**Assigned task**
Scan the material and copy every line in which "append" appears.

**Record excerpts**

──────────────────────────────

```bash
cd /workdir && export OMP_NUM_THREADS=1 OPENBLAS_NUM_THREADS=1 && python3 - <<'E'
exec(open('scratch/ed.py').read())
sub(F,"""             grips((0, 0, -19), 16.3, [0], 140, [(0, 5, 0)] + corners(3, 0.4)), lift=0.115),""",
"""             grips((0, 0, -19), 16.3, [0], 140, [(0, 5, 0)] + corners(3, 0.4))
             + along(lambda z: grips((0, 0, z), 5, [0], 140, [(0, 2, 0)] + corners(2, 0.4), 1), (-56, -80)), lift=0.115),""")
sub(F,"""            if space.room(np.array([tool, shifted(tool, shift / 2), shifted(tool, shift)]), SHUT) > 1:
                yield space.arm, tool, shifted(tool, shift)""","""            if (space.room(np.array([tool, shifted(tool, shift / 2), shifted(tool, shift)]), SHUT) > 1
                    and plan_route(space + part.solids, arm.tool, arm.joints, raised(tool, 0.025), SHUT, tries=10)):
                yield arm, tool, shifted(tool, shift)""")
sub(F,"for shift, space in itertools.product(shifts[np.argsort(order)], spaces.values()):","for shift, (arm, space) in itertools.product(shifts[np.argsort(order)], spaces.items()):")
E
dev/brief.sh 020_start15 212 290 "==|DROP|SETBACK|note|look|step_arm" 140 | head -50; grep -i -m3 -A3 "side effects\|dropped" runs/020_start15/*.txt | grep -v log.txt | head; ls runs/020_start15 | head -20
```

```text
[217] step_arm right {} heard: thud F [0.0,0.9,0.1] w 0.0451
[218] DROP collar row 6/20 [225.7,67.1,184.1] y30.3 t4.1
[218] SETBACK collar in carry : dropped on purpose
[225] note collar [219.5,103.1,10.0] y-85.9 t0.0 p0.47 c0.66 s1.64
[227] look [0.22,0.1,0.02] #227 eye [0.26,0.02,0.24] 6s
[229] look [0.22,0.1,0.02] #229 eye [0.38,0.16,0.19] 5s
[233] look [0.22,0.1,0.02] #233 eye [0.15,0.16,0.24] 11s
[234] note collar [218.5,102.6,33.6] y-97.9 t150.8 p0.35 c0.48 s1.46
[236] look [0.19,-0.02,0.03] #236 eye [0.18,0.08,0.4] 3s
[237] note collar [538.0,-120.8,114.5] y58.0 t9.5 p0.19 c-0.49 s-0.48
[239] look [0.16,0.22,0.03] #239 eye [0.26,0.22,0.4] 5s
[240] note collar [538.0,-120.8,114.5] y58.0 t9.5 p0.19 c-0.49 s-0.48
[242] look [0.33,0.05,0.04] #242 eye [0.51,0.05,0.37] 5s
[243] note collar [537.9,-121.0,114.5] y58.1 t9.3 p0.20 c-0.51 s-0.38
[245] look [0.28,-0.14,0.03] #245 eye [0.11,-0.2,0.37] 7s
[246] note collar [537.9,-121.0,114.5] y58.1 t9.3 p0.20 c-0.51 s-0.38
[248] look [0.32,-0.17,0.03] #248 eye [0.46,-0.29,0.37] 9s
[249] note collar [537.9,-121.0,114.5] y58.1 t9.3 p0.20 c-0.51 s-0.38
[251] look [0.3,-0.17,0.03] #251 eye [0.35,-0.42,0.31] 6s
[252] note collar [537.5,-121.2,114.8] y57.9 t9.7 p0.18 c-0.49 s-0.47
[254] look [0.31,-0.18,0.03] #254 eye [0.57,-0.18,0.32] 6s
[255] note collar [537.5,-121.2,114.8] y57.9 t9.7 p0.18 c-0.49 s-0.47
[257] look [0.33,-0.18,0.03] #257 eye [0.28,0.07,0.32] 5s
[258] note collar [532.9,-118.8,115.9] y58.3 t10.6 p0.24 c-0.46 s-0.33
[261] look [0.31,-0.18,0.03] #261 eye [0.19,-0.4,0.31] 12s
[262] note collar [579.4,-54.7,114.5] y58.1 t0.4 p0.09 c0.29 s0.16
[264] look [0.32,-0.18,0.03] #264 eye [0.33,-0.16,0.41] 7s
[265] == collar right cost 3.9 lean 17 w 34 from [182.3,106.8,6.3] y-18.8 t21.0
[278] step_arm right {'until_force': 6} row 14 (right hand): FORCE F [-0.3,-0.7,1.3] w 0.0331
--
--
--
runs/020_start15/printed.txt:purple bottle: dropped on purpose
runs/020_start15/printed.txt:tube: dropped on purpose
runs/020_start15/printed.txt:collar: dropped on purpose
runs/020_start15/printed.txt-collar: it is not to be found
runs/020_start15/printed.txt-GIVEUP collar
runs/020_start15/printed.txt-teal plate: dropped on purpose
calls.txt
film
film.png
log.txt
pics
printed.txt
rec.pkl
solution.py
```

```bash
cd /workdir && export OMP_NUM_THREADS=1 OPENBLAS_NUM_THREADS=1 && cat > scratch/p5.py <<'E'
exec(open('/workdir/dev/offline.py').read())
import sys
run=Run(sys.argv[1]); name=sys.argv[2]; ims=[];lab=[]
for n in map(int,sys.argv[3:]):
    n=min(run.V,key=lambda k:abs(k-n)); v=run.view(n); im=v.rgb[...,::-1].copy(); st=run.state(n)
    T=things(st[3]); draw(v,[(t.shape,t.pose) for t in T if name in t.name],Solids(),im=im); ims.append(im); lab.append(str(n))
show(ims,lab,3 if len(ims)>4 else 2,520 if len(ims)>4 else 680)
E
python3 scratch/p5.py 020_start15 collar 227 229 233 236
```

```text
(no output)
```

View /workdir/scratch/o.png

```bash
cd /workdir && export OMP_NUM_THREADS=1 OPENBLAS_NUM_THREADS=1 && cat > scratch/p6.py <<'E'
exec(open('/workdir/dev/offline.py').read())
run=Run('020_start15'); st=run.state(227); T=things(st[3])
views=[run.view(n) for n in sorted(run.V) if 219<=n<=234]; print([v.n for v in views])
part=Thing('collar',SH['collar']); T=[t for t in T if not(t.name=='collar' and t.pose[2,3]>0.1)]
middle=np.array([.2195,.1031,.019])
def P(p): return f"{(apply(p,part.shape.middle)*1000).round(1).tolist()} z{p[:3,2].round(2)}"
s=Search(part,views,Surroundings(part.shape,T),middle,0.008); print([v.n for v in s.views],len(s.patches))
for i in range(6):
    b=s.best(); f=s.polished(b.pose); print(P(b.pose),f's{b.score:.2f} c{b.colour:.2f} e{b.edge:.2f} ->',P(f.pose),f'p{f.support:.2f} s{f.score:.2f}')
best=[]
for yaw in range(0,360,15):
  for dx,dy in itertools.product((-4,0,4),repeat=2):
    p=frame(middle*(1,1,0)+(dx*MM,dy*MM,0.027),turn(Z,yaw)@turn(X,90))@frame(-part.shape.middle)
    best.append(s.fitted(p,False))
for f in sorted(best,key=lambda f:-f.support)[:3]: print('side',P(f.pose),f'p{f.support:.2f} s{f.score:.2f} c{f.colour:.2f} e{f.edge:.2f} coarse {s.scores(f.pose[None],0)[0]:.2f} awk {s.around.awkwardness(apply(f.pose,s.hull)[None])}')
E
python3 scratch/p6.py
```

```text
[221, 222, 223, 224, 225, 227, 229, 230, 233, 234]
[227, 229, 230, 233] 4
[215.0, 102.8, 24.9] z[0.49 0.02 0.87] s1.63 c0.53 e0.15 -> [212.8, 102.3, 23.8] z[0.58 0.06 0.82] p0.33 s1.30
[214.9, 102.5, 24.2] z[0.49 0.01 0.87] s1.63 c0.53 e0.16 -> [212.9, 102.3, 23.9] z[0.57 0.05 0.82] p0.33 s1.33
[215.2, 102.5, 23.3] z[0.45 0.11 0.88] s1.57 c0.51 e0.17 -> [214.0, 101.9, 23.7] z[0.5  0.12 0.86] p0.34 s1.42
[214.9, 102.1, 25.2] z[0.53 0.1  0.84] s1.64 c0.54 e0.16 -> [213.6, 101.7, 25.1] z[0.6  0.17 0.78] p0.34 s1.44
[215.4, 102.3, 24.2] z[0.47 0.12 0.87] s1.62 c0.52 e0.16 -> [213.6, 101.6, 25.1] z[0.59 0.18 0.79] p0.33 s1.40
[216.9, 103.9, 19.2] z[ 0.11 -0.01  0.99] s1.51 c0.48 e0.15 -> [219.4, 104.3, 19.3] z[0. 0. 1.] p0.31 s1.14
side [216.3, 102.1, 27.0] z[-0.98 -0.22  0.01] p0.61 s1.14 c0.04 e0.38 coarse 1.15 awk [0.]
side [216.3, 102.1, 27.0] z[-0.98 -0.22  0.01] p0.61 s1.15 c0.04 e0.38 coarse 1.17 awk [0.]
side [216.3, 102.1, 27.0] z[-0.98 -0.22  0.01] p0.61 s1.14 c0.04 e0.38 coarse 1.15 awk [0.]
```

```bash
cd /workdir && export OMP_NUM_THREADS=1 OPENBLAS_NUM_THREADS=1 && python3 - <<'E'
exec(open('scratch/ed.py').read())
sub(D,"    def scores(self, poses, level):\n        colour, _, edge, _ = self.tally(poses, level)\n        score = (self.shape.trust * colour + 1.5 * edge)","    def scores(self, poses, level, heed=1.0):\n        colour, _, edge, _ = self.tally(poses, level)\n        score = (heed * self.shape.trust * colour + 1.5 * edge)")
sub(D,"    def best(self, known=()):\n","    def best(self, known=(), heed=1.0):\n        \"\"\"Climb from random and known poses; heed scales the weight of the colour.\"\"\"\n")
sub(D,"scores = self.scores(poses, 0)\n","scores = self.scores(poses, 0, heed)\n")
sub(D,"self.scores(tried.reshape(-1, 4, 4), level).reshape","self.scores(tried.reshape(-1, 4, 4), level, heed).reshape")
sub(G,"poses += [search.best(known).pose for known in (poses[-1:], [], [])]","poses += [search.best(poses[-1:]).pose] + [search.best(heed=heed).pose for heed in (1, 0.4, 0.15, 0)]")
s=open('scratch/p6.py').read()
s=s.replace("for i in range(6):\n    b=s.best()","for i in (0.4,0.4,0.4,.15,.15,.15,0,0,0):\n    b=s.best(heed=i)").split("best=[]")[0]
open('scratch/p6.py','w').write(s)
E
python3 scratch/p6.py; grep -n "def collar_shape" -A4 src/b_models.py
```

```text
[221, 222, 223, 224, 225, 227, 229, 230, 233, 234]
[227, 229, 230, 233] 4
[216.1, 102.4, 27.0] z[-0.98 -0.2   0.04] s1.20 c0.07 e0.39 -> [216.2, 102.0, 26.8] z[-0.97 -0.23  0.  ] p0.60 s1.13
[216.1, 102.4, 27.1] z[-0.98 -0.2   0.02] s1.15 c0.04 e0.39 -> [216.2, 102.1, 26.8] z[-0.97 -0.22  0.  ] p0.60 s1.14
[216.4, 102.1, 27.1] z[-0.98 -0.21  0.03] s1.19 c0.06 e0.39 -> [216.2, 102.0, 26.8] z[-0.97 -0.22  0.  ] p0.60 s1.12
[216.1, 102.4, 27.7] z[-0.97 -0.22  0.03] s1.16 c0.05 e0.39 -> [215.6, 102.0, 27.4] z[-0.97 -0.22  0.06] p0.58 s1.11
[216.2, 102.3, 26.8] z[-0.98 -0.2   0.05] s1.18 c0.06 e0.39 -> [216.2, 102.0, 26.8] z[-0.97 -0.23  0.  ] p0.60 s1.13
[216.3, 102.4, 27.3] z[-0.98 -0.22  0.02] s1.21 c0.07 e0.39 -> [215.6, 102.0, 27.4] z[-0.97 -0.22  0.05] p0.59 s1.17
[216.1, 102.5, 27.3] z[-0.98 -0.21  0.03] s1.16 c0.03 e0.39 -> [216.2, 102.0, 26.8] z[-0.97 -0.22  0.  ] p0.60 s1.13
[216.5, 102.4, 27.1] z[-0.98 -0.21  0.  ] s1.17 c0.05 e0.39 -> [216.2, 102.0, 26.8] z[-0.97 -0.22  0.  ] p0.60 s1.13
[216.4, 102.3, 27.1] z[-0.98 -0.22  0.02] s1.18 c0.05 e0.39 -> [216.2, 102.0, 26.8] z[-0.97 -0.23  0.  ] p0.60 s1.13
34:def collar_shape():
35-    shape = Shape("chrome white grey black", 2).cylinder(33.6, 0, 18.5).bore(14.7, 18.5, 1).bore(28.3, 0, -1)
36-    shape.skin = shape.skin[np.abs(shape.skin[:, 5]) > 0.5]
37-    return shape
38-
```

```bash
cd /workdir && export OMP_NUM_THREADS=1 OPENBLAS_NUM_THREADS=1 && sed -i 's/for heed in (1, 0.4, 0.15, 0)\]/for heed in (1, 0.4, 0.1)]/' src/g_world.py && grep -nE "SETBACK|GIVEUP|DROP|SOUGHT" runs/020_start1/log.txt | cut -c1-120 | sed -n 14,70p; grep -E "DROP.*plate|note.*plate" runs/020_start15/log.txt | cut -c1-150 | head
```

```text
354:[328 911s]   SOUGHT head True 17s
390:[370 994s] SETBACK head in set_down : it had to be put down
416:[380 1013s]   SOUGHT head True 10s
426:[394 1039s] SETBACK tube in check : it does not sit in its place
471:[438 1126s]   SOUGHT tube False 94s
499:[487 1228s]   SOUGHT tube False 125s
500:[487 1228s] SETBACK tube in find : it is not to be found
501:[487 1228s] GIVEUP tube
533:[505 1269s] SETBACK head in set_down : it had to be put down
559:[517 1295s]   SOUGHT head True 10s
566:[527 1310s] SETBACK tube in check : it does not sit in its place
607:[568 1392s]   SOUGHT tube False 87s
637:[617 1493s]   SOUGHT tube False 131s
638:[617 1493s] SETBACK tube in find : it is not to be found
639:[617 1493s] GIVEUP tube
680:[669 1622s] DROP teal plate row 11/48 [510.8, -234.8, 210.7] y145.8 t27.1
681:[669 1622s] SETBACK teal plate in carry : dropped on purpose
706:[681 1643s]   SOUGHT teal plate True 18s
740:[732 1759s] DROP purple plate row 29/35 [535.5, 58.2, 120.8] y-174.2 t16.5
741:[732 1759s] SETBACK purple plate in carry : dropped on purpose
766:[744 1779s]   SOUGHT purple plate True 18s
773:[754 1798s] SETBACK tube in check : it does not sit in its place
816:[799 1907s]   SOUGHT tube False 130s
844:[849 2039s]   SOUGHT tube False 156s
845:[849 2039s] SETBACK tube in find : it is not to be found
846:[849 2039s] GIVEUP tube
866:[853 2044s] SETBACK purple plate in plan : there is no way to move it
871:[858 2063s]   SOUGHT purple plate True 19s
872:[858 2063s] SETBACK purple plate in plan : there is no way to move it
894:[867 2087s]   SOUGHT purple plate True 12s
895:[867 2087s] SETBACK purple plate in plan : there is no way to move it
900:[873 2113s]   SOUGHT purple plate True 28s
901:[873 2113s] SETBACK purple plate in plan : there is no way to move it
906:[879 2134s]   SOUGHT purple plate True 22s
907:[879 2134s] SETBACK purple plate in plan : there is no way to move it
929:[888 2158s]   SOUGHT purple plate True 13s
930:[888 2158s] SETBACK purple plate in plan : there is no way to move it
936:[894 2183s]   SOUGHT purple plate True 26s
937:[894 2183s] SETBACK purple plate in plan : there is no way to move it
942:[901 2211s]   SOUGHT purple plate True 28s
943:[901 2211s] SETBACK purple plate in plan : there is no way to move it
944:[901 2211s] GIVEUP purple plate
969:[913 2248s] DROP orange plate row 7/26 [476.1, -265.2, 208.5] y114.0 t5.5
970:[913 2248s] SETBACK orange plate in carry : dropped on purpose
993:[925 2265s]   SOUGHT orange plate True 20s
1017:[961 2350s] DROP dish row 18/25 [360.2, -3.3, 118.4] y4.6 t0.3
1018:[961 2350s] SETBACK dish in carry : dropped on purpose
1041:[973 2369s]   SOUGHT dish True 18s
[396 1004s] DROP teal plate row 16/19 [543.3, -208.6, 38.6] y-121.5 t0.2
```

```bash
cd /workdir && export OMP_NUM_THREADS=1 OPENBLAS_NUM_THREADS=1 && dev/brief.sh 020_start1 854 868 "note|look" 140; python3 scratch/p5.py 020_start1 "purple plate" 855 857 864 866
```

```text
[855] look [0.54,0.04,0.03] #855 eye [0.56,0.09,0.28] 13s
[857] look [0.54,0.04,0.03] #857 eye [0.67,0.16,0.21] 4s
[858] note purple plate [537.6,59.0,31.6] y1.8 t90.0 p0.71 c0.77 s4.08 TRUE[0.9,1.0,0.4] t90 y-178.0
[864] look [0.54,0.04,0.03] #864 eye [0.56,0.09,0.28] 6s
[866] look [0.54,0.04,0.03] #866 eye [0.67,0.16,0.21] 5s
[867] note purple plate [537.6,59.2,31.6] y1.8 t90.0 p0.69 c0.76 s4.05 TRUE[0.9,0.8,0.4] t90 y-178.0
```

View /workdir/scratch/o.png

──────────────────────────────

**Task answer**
    T=things(st[3]); draw(v,[(t.shape,t.pose) for t in T if name in t.name],Solids(),im=im); ims.append(im); lab.append(str(n))
    best.append(s.fitted(p,False))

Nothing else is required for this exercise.